I've lost $5000 over the last two weeks in decentralized finance farming yield. Here's my story.

13 Sep, 2020
Decentralized finance has just redefined "farming"

Decentralized finance has been quite the hype for the past few months and I've finally decided to get my feet wet two weeks ago after my friend repeatedly prompted me to. Here's what I've learned after losing ~$5000 on yield farming.

Yield Farming

Yield farming is one of the must-do in the defi space right now. The concept allows one to stake some token, usually liquidity providers' tokens, in a smart contract and be rewarded some native tokens for it. There are multiple forks and clones of farming applications. To list a few:

Over the last two weeks, I've tried farming on various apps and realized they are all the same.

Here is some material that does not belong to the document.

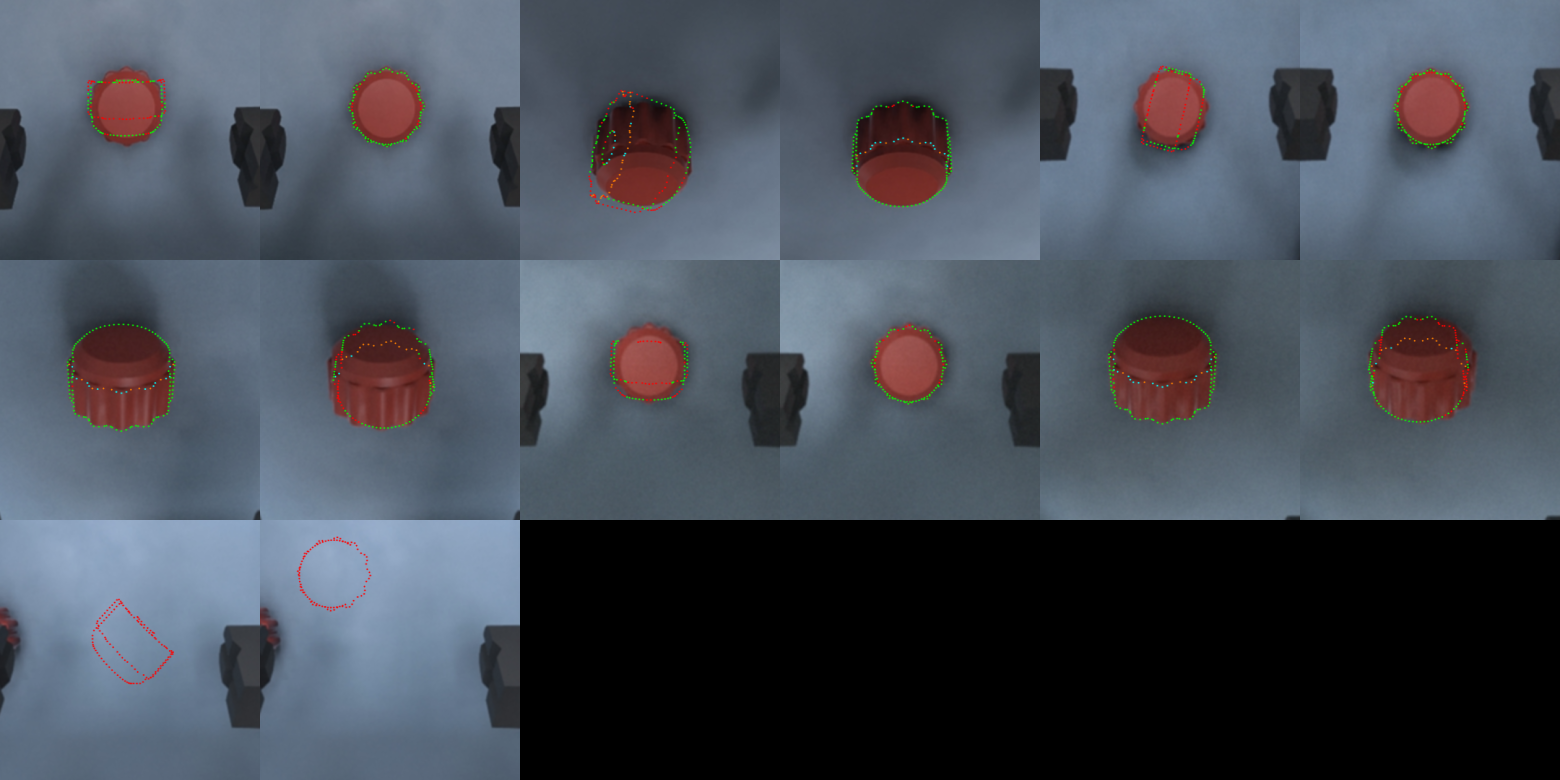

This is my story on Kimbap.finance...

Farming Inc.

Dashboard of a defi farming application

In the case of an application like Kimbap, you can deposit Uniswap's liquidity provider tokens and be rewarded $KIMBAP as you continue to hold the liquidity token within the kimbap's masterchef contract.

Seeing a "farm" for the first time was daunting for me. Lots of questions were going through my head then:

  1. The annual percentage yields are over 1,000% are they real?
  2. How do I get the token required to put it in this farm?
  3. Can my staked tokens be taken away from by the smart contract owner or through a smart contract bug?

With interest rates above 1000%, I certainly can't wait for all questions to be answered. I decided to get the answer to the most important question:

How do I get in?

With some research, I found out that I will first have to get two sets of tokens to place them in the Uniswap pool. I've chosen USDC and ETH for my token pairs. Depositing them into Uniswap will give me liquidity tokens which I can use to either:

  1. Redeem my share of USDC & ETH (why will I do this?)
  2. Stake it in the farm for profits!

Being a very cautious investor, I take a look at the smart contract and decided it's safe because:

  1. I read codes and the codes read clean.
  2. I've compared it to another safe contract and nothing stood out.
  3. There are plenty of people who've invested in this, it must be safe.
  4. It has not been hack yet. And I'll be out before that happens.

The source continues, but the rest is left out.